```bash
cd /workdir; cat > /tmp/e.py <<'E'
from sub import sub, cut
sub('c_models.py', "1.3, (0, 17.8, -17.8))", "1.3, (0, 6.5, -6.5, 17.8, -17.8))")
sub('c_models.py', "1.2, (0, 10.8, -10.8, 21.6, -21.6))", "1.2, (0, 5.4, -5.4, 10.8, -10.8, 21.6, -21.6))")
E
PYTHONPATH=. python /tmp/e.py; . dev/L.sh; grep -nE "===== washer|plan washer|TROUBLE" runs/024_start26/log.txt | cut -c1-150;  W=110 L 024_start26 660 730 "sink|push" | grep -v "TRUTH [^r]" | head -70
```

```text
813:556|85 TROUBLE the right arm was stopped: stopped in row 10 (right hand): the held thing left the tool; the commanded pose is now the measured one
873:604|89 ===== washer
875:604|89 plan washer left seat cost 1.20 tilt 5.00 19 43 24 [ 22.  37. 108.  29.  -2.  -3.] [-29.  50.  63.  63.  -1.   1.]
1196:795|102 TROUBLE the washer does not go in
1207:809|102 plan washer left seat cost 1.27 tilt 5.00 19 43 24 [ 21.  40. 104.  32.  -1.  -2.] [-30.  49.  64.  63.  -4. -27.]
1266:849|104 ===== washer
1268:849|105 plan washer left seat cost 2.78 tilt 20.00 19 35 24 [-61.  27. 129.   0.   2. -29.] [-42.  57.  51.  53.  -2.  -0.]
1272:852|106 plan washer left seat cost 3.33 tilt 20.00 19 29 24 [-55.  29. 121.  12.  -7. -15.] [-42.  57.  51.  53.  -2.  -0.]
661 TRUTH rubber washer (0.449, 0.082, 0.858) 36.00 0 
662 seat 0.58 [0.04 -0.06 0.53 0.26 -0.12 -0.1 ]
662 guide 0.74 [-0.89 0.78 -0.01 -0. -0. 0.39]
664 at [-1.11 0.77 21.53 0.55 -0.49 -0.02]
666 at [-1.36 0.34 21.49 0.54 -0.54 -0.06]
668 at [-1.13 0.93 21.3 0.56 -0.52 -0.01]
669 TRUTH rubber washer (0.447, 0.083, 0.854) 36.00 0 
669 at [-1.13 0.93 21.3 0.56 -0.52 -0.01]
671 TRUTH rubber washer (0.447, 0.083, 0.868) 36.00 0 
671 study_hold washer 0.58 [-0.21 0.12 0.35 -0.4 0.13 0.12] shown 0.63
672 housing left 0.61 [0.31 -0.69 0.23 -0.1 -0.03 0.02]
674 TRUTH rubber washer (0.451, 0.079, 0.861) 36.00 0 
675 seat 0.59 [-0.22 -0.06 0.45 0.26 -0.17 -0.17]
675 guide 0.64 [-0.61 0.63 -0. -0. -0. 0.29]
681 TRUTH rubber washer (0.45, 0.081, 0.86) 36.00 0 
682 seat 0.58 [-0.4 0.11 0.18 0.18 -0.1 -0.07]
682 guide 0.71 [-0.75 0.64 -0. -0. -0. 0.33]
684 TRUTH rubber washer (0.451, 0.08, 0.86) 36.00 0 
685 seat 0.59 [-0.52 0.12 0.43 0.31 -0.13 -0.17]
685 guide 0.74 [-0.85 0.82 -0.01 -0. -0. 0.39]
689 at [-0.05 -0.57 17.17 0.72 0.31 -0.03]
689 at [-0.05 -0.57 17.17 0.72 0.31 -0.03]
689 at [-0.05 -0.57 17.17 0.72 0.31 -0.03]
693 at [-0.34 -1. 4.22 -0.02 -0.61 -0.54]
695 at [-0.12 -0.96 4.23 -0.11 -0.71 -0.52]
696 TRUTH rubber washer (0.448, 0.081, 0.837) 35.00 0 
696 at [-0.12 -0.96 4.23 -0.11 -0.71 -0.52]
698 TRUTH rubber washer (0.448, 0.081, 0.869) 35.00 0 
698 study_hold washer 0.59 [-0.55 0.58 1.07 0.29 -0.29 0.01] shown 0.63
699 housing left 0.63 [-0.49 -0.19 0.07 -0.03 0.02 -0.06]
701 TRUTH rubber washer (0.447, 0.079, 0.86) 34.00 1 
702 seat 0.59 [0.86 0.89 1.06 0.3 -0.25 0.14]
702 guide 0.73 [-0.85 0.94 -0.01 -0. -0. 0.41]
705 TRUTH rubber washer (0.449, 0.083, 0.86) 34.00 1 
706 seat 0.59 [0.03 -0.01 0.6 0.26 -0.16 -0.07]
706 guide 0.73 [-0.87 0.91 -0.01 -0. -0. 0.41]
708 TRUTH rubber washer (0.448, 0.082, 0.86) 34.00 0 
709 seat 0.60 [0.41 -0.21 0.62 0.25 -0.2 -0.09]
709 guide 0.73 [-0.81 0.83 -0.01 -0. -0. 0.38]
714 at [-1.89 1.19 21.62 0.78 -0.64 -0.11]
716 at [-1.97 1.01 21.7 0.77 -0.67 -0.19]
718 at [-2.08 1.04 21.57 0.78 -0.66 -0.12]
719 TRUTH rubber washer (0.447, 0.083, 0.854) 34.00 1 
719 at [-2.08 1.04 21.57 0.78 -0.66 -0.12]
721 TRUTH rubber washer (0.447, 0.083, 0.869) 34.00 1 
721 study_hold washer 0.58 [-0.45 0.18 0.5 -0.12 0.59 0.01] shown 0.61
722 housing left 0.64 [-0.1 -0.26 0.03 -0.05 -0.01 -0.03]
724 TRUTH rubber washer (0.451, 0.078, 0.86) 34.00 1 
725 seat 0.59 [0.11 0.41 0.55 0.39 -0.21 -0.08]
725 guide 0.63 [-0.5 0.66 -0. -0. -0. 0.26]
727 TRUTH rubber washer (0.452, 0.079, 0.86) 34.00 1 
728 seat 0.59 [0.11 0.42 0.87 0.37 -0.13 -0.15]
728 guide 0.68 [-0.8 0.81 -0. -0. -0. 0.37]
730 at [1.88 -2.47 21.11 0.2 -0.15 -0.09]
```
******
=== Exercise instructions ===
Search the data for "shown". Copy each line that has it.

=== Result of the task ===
671 study_hold washer 0.58 [-0.21 0.12 0.35 -0.4 0.13 0.12] shown 0.63
698 study_hold washer 0.59 [-0.55 0.58 1.07 0.29 -0.29 0.01] shown 0.63
721 study_hold washer 0.58 [-0.45 0.18 0.5 -0.12 0.59 0.01] shown 0.61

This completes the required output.